Sometimes it is an idea you know is rudimentary, but you recognize your idea in it when they repeat it back to you. I always worry the easiest parts of an idea take hold and the details are forgotten, but there is the gist of what you said, coming right back at you. There is something embarrassing in the fact that I was able to relay the easy part, but not the more complex portion of what I was trying to explain.
It makes me cringe inside when people who historically are not current with educational technology all seem to embrace a component of one of my ideas. I worry that means I am Old School and not offering the newest ideas and that I may be judged for that. But part of me wonders if I am just building a bridge which only those stranded on the banks of yesteryear actual would use. That can’t be bad, can it?

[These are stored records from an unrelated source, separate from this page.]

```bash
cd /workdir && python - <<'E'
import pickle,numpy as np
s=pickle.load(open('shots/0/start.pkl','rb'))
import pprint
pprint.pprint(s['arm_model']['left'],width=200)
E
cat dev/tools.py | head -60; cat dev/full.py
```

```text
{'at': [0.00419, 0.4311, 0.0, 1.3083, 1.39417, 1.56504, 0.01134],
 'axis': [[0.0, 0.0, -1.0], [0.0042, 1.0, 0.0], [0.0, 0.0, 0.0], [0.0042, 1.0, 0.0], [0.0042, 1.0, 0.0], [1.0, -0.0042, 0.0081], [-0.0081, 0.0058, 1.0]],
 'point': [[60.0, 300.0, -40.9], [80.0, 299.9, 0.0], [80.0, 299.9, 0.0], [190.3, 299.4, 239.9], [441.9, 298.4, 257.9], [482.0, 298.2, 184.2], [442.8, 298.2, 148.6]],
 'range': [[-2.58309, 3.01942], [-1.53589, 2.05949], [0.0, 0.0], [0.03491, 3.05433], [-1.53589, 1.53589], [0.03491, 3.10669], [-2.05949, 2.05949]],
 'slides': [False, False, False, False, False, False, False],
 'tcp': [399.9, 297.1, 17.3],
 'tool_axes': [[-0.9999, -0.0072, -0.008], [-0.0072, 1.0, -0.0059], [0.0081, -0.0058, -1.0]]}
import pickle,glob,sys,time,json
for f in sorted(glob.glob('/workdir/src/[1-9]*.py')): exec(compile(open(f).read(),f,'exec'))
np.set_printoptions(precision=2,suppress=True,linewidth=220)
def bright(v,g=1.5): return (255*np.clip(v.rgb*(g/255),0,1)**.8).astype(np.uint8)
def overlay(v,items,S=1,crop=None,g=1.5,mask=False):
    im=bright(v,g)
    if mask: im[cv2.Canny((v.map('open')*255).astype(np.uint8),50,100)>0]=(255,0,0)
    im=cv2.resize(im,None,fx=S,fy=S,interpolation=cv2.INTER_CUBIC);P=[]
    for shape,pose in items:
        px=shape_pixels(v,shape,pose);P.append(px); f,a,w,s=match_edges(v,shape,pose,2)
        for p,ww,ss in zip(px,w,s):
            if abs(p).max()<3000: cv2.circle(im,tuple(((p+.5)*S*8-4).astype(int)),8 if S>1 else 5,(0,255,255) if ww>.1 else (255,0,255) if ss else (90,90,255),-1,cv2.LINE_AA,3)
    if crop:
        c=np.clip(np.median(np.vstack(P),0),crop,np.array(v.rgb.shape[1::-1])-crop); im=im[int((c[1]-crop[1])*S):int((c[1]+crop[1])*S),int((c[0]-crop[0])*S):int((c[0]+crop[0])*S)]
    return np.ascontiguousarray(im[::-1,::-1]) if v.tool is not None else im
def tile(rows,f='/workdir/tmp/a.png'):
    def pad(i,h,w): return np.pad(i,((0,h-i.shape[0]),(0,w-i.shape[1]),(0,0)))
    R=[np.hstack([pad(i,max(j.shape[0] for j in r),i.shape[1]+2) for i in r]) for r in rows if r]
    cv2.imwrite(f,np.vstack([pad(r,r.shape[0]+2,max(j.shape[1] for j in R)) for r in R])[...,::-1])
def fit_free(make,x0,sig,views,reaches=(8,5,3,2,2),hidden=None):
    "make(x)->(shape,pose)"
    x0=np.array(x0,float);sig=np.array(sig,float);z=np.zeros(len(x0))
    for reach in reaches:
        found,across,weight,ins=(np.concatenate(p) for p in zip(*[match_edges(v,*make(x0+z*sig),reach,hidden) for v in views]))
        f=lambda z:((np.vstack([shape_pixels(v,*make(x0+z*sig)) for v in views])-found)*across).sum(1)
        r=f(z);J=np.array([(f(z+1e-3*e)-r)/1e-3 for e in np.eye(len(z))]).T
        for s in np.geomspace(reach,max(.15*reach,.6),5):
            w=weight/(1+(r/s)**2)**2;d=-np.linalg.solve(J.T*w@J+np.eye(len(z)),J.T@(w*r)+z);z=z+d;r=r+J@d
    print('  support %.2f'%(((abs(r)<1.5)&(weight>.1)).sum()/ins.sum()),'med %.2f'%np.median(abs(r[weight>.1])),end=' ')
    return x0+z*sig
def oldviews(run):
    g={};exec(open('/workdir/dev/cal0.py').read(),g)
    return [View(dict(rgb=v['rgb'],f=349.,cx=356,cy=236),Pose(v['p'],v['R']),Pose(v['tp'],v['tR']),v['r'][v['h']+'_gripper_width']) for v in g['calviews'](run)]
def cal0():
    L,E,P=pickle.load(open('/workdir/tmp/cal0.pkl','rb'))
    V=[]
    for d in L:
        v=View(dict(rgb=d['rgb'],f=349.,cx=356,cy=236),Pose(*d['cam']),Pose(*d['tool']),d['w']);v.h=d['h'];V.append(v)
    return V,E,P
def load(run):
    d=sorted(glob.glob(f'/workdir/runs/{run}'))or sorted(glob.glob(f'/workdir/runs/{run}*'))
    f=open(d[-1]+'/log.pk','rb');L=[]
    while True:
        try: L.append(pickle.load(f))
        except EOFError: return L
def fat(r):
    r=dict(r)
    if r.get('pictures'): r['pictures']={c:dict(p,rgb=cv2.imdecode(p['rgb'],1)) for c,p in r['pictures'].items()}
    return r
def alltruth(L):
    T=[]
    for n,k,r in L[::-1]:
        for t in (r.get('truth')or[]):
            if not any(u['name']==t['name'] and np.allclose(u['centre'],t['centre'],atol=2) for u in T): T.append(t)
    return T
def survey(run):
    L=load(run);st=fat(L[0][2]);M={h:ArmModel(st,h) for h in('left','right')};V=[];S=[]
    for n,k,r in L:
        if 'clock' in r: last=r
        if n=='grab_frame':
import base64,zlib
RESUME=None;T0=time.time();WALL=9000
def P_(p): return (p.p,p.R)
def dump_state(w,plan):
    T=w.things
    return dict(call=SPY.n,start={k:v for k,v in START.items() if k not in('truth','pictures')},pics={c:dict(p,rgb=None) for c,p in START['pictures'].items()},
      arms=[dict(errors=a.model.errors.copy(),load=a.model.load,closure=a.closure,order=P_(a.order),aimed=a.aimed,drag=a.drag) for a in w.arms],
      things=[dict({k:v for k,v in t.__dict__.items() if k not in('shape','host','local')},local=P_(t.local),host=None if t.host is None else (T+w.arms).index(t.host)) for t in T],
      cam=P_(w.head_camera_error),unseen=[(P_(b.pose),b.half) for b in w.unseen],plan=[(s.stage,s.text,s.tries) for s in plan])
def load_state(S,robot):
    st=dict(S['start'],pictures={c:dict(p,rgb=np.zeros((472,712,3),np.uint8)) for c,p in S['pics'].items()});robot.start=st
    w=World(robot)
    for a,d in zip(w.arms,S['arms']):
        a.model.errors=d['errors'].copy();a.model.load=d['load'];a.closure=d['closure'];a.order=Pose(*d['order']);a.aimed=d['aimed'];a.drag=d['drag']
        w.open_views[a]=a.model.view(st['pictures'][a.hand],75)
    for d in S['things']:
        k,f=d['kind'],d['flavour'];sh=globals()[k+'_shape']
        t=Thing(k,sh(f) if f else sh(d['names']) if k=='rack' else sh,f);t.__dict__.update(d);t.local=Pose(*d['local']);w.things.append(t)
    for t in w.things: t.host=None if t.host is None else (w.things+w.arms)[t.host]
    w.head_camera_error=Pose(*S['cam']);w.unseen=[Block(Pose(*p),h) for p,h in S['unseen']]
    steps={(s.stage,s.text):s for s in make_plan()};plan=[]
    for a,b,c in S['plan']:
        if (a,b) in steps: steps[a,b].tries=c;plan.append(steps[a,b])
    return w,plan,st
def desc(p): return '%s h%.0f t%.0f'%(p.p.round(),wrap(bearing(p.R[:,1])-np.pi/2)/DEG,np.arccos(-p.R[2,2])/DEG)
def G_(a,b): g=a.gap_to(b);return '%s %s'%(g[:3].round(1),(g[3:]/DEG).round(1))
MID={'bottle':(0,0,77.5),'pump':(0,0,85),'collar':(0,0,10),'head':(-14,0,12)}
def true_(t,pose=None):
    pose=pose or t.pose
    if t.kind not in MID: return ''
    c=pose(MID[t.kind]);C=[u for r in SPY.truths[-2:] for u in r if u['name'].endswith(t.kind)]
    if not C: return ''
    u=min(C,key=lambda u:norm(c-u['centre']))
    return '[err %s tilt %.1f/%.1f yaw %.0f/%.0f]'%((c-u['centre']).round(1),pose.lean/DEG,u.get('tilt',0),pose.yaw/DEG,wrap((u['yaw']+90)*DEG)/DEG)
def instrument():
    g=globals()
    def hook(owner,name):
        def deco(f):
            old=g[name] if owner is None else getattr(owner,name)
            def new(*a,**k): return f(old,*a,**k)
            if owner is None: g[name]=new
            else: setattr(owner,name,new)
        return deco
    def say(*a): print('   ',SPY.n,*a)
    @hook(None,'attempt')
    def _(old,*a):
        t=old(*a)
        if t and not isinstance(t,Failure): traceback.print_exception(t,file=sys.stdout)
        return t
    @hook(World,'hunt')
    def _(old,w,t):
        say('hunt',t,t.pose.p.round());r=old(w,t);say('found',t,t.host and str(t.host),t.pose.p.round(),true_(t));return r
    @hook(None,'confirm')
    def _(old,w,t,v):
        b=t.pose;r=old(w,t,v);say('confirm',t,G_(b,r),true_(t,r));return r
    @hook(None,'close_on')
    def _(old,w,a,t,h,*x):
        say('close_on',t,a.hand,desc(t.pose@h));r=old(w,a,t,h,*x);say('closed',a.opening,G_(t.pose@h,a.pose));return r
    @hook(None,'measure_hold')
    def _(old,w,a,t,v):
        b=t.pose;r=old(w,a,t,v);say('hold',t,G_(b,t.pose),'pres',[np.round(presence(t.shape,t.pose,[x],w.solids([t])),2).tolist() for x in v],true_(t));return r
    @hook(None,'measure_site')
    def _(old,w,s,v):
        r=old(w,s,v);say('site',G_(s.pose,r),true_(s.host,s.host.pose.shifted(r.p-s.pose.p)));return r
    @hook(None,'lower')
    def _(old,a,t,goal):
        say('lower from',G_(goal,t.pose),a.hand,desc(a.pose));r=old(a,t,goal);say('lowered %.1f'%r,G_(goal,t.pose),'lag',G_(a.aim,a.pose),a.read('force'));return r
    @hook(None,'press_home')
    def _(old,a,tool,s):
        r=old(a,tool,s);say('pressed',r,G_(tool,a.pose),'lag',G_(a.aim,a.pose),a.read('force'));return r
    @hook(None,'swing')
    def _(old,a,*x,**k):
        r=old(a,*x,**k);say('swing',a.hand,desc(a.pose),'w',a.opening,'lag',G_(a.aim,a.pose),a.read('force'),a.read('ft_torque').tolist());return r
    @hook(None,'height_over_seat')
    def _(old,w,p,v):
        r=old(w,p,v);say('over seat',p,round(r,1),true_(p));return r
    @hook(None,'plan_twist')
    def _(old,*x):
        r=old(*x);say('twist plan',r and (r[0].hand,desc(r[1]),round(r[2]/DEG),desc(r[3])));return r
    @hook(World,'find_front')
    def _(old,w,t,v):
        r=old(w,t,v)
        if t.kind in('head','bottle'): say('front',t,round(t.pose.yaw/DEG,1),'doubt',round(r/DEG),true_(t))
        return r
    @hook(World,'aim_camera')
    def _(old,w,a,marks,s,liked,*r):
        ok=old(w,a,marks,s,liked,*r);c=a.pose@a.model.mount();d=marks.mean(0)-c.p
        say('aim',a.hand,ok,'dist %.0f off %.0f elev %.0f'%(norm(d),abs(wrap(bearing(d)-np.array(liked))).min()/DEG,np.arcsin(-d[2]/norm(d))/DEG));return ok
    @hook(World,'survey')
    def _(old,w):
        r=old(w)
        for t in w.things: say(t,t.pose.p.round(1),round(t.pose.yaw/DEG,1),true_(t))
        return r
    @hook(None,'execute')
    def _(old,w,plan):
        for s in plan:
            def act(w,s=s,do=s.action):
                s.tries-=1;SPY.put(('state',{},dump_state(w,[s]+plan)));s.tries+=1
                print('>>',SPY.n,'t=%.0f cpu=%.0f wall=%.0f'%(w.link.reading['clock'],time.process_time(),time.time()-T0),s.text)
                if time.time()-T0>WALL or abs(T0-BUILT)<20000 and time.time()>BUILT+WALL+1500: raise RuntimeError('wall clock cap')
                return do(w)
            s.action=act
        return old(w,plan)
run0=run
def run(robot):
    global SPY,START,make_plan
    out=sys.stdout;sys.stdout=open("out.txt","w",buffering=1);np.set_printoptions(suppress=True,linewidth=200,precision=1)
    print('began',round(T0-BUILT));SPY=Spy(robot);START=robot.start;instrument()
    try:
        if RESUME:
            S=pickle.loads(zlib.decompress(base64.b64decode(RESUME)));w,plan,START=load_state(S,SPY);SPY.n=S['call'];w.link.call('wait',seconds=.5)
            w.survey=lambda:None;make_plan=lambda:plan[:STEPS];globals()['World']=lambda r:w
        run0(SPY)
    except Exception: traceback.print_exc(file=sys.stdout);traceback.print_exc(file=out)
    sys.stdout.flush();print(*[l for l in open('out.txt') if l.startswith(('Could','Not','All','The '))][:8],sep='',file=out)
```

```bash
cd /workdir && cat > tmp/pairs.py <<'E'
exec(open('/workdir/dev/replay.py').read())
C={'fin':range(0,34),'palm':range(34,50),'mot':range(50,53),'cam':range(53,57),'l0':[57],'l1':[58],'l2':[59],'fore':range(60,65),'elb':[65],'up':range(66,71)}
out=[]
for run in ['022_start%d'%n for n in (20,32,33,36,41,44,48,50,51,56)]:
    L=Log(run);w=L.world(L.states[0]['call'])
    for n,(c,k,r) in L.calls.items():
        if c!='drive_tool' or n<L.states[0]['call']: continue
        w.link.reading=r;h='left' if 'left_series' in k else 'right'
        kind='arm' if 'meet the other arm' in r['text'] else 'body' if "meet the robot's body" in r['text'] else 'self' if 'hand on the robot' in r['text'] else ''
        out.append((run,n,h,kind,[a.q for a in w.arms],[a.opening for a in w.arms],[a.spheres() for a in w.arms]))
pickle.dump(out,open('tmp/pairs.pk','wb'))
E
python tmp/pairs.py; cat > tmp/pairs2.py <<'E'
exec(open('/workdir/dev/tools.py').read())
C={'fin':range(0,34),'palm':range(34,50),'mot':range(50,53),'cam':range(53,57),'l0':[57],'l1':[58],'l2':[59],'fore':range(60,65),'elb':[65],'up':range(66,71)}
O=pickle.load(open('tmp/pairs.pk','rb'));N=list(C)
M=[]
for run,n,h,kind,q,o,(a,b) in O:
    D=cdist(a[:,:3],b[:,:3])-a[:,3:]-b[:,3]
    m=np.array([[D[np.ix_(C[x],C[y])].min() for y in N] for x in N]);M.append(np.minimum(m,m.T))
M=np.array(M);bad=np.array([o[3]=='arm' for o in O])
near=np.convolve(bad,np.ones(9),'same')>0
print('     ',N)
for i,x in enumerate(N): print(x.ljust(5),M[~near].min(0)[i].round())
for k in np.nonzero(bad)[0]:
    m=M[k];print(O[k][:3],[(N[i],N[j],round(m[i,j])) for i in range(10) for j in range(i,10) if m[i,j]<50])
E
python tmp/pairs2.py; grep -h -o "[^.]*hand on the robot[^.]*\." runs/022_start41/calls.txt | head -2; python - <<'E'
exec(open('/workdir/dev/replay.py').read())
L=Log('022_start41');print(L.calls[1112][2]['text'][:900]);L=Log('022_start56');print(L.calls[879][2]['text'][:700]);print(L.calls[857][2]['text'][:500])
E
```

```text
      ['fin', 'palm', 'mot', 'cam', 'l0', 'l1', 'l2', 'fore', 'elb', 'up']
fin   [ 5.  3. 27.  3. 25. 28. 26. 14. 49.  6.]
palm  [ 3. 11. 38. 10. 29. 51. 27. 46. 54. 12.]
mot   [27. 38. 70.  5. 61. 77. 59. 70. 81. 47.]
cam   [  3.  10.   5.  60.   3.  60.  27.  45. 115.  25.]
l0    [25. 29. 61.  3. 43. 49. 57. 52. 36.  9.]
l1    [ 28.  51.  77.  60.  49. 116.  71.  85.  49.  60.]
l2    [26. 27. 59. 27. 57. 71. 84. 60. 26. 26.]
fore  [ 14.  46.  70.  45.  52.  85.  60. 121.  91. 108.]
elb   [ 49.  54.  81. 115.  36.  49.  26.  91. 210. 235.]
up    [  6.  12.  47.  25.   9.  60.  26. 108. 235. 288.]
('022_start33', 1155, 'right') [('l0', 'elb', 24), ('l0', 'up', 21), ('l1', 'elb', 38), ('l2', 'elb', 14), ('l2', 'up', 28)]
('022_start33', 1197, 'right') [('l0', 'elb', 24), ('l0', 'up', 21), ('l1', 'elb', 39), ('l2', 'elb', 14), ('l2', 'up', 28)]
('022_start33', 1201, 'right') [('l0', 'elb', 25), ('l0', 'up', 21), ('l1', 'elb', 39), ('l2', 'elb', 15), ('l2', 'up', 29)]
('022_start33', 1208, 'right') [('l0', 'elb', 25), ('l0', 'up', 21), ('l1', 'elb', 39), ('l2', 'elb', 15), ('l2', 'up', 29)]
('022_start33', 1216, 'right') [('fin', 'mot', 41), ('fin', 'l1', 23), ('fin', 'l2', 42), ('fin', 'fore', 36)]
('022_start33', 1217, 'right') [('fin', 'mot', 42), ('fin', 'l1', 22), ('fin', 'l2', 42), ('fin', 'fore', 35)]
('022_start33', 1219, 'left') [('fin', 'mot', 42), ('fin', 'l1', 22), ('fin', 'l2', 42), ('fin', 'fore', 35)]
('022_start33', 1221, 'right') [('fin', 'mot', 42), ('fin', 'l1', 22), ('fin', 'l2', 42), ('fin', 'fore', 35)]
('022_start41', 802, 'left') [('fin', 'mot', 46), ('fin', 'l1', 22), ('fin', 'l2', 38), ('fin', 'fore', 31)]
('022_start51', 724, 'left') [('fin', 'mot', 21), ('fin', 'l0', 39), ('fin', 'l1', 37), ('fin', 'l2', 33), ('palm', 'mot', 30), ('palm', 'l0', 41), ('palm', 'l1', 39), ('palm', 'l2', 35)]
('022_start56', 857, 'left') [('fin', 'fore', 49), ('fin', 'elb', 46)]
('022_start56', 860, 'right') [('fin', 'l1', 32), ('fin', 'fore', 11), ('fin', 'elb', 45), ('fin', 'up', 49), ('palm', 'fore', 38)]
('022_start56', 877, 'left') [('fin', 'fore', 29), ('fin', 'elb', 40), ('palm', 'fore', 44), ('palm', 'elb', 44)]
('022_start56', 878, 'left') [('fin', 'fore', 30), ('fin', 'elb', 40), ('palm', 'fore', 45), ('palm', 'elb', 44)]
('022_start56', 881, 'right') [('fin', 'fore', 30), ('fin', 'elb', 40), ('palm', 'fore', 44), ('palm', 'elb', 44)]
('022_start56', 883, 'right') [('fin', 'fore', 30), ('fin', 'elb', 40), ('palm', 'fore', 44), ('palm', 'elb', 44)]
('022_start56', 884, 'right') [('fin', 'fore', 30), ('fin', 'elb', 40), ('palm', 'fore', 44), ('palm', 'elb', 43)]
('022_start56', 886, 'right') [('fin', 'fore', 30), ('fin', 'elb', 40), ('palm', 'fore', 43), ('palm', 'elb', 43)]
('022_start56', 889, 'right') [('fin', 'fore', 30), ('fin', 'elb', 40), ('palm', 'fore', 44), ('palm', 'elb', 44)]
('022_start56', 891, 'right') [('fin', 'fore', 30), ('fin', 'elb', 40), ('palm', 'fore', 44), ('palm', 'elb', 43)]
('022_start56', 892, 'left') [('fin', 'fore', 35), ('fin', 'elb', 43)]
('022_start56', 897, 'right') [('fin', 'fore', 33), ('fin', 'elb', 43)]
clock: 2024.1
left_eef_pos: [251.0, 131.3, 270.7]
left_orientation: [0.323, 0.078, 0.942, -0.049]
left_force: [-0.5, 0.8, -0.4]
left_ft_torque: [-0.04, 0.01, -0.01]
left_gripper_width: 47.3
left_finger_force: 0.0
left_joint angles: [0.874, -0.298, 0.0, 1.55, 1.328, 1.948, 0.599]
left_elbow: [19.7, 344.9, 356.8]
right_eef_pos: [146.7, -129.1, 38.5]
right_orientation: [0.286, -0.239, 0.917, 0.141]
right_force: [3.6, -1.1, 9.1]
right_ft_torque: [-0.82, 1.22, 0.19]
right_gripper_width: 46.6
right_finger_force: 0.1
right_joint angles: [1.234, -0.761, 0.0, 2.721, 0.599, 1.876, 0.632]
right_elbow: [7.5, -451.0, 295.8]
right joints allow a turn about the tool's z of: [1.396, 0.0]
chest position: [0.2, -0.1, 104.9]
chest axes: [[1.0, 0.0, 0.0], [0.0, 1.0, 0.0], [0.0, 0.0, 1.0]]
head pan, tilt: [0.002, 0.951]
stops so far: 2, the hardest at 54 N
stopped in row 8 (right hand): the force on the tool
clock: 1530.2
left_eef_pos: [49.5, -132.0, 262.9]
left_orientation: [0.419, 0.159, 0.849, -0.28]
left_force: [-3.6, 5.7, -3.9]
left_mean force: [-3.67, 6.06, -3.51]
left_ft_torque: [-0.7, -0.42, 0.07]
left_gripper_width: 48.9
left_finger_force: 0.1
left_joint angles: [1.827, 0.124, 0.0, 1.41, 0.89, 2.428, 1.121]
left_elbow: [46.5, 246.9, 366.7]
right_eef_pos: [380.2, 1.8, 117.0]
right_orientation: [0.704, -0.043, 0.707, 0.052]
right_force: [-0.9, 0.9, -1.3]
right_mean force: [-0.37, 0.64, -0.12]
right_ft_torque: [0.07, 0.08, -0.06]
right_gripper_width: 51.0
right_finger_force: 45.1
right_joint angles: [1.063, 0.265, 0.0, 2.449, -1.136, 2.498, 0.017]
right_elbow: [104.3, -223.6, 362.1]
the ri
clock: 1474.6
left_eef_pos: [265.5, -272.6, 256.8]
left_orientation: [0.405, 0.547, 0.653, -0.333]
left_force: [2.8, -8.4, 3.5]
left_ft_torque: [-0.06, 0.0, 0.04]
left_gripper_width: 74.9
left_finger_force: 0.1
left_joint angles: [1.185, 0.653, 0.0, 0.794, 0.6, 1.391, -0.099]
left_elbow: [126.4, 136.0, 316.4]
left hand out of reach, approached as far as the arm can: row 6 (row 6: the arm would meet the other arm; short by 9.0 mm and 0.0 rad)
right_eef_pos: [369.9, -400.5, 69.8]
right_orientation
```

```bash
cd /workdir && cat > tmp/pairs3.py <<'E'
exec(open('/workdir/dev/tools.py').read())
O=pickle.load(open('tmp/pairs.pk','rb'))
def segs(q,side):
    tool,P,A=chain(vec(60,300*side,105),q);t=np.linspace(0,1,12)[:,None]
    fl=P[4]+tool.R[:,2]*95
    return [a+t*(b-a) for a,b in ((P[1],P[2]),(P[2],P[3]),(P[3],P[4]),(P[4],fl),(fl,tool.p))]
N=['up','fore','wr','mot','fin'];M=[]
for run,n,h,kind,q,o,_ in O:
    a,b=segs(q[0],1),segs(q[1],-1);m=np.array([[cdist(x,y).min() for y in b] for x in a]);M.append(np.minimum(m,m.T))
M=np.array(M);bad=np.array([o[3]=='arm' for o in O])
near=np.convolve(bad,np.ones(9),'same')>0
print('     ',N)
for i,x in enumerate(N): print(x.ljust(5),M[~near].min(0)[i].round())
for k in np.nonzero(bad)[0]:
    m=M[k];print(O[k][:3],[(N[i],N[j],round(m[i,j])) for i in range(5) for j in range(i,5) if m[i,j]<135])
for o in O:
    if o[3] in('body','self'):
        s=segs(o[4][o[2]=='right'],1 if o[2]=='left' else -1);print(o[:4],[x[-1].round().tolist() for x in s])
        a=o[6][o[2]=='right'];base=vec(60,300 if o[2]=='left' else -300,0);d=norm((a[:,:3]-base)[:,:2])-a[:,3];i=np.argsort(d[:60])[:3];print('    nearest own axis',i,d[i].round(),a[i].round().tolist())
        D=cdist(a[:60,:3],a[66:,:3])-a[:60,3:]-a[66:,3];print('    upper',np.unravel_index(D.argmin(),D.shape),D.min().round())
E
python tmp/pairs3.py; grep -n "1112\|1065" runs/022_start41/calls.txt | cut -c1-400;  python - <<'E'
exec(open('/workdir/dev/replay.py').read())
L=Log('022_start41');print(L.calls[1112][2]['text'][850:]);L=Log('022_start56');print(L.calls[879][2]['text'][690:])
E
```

Sometimes you knew it was a great idea, and you cannot help but smile when someone explains it to you since they have no idea it originated with you. I admit that I do a quick and silent route-trace to think through who actually was influenced by me. And despite my best efforts I do note whether credit travelled with the idea – not to keep score as much as to get to become better acquainted with my audience. It helps me learn the commodity at different school buildings, of different leaders, and can help me in future transactions with those people.
Occasionally, all you want is to plant the seed and allow someone else to cultivate the details which would make that idea flourish in their own environment.
And then other times, you want to present the idea from a different point of view and then allow someone else to come up with a solution.